15. The system of claim 14, further comprising a support plate that supports said sensor strip, said support plate shielding said transducer from said ice grid, wherein said ice contacting portion is exposed to said ice grid.

16. The system of claim 12, further comprising a heating element configured to heat said sensing medium.

17. The system of claim 12, further comprising a bracket that pivotally connects said ice detection assembly to said ice grid, wherein said bracket is configured to adjustably position said ice detection assembly with respect to said ice grid.

18. An ice forming system, comprising:

an ice grid having a plurality of forming compartments configured to form ice cubes, wherein water flows over said ice grid and into said plurality of forming compartments to form outwardly growing ice;

an ice detection assembly pivotally secured to said ice grid, said ice detection assembly comprising a transducer operatively connected to a sensing medium, said transducer generating a trapped acoustic wave in said sensing medium, wherein ice of a particular thickness is detected when the outwardly growing ice from said ice grid contacts said sensing medium and dampens the trapped acoustic wave within said sensing medium;

an ice collection bin, wherein said ice grid is heated to detach the ice cubes from said compartments when the outwardly growing ice contacts said sensing medium, said ice detection assembly pivoting away from said ice grid as falling ice cubes contact said ice detection assembly, the ice cubes being collected in said ice collection bin; and

one or both of a processing unit and/or a detection circuit operatively connected to said ice detection assembly.

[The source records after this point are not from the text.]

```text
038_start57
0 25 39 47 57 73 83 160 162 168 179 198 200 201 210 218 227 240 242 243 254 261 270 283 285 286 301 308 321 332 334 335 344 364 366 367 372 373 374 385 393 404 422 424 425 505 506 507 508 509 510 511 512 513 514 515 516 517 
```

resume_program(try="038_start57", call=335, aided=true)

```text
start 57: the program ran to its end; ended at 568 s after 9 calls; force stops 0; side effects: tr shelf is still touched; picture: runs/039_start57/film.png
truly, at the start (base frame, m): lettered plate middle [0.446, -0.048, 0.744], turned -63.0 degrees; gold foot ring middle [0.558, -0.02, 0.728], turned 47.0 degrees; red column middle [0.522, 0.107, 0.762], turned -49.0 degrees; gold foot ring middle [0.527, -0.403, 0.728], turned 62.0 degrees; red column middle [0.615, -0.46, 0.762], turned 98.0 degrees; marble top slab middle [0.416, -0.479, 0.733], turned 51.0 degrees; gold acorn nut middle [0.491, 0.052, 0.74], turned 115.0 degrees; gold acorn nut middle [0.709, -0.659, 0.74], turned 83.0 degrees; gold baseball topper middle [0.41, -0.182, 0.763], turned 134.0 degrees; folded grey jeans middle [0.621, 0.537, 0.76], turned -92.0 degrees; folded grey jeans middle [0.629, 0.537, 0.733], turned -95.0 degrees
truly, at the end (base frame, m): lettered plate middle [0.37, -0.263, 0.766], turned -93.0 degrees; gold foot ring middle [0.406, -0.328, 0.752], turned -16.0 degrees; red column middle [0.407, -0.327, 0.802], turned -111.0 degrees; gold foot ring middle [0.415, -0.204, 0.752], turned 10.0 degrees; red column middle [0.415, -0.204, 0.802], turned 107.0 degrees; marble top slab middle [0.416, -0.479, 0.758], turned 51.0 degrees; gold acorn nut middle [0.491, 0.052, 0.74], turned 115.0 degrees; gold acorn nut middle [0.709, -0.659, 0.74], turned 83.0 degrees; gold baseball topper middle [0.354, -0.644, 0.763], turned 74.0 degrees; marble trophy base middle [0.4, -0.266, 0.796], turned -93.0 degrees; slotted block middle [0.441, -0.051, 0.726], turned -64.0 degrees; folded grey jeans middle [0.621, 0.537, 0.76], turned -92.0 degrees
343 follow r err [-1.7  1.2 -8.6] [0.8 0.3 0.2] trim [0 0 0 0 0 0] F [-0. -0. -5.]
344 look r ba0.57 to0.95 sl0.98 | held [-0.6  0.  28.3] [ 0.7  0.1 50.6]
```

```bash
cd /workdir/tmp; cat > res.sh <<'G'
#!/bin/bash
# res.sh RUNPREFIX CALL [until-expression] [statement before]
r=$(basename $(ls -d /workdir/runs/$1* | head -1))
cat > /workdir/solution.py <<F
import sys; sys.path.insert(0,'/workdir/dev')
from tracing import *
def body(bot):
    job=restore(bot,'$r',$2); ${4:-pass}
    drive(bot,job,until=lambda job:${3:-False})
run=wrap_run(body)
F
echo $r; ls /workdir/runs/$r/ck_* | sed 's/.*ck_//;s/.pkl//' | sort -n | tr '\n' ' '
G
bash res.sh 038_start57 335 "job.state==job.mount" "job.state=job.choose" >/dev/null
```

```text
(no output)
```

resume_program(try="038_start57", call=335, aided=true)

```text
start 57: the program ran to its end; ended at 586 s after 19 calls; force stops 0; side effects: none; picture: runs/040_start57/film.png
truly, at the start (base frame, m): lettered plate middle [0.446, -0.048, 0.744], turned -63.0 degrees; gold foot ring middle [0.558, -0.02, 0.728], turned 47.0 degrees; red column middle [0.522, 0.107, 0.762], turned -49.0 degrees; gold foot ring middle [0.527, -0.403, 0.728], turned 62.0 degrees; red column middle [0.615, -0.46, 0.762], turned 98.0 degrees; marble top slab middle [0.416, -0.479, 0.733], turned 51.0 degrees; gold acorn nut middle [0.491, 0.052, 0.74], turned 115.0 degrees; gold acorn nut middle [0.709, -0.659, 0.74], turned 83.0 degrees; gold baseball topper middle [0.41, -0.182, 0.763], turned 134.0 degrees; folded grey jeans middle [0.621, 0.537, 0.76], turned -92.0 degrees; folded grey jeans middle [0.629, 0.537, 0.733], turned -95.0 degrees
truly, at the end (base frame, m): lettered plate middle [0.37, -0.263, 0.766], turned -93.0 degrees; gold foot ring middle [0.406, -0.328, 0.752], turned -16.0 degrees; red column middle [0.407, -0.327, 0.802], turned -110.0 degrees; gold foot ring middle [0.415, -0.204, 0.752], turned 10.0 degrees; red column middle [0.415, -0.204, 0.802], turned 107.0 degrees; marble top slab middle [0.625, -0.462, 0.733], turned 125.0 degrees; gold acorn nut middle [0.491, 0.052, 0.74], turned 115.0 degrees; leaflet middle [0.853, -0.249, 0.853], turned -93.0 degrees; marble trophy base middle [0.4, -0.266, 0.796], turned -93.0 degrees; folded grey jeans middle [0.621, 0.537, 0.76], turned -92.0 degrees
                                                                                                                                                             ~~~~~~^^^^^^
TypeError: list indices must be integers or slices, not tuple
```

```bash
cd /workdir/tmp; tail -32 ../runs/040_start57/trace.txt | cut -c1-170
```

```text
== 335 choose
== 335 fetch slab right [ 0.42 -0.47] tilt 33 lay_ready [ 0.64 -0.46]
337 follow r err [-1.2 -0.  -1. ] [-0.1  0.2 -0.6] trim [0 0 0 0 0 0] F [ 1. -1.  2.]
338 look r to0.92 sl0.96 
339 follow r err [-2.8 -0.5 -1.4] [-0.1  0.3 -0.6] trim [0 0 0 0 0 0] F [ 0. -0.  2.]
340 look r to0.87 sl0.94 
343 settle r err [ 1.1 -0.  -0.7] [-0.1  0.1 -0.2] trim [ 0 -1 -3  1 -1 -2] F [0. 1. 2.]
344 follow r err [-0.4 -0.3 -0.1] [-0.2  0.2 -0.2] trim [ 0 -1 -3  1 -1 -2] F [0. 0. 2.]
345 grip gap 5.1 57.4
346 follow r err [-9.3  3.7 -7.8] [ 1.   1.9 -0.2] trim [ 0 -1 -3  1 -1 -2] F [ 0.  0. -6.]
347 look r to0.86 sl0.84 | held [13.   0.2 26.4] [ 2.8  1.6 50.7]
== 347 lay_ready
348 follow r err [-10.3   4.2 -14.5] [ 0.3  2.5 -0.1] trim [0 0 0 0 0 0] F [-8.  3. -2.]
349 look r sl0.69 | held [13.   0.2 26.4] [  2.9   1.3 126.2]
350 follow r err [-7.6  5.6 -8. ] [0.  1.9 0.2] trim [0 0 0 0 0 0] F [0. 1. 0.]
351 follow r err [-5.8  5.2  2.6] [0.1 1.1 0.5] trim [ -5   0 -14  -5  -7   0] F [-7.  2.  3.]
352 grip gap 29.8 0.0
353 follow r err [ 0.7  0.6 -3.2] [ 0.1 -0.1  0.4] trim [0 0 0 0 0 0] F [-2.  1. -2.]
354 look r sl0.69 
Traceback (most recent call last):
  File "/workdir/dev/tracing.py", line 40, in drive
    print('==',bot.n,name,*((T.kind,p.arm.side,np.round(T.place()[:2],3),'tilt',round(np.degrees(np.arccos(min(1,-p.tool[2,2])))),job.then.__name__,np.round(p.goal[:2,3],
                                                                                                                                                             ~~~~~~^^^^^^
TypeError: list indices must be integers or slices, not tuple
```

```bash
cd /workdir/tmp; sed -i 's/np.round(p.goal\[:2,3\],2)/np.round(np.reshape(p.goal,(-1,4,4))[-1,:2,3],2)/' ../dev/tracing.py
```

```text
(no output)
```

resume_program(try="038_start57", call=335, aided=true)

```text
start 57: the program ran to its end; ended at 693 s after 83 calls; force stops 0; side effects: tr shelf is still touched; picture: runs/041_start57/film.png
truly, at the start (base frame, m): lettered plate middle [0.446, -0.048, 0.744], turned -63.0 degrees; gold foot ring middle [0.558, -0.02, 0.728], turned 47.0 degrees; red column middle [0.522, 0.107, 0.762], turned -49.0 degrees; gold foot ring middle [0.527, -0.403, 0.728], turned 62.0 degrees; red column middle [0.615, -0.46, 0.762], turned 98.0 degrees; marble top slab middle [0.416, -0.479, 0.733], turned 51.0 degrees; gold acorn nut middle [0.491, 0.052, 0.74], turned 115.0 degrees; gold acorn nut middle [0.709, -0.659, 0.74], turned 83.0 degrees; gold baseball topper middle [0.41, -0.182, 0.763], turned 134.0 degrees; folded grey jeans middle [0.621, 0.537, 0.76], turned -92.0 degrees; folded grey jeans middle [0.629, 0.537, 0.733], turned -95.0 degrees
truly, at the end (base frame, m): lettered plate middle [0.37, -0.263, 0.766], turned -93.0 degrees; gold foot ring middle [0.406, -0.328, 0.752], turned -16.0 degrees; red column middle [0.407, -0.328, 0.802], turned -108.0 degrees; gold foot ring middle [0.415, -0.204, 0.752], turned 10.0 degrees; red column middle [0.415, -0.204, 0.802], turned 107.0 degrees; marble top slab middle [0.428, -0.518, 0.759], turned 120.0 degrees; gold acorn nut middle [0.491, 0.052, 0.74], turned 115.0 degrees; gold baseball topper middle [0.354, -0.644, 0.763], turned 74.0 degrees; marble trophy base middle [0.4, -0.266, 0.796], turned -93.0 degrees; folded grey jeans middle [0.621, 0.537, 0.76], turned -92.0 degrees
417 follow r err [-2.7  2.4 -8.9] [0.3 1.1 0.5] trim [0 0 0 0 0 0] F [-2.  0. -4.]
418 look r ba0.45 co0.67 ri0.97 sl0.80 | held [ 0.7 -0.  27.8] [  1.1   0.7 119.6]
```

19. The system of claim 18, wherein said sensing medium comprises a substrate having an acoustic wave cavity, said acoustic wave cavity having a greater mass per unit surface area than that of said substrate adjacent said acoustic wave cavity.

20. The system of claim 18, wherein said sensing medium comprises a sensor strip having an extension beam integrally connected to an ice contacting portion through a curved intermediate portion.

21. The system of claim 20, further comprising a support plate that supports said sensor strip, said support plate shielding said transducer from said ice grid, wherein said ice contacting portion is exposed to said ice grid.

22. The system of claim 18, further comprising a heating element configured to heat said sensing medium.

23. The system of claim 18, further comprising a bracket that pivotally connects said ice detection assembly to said ice grid, wherein said bracket is configured to adjustably position said ice detection assembly with respect to said ice grid.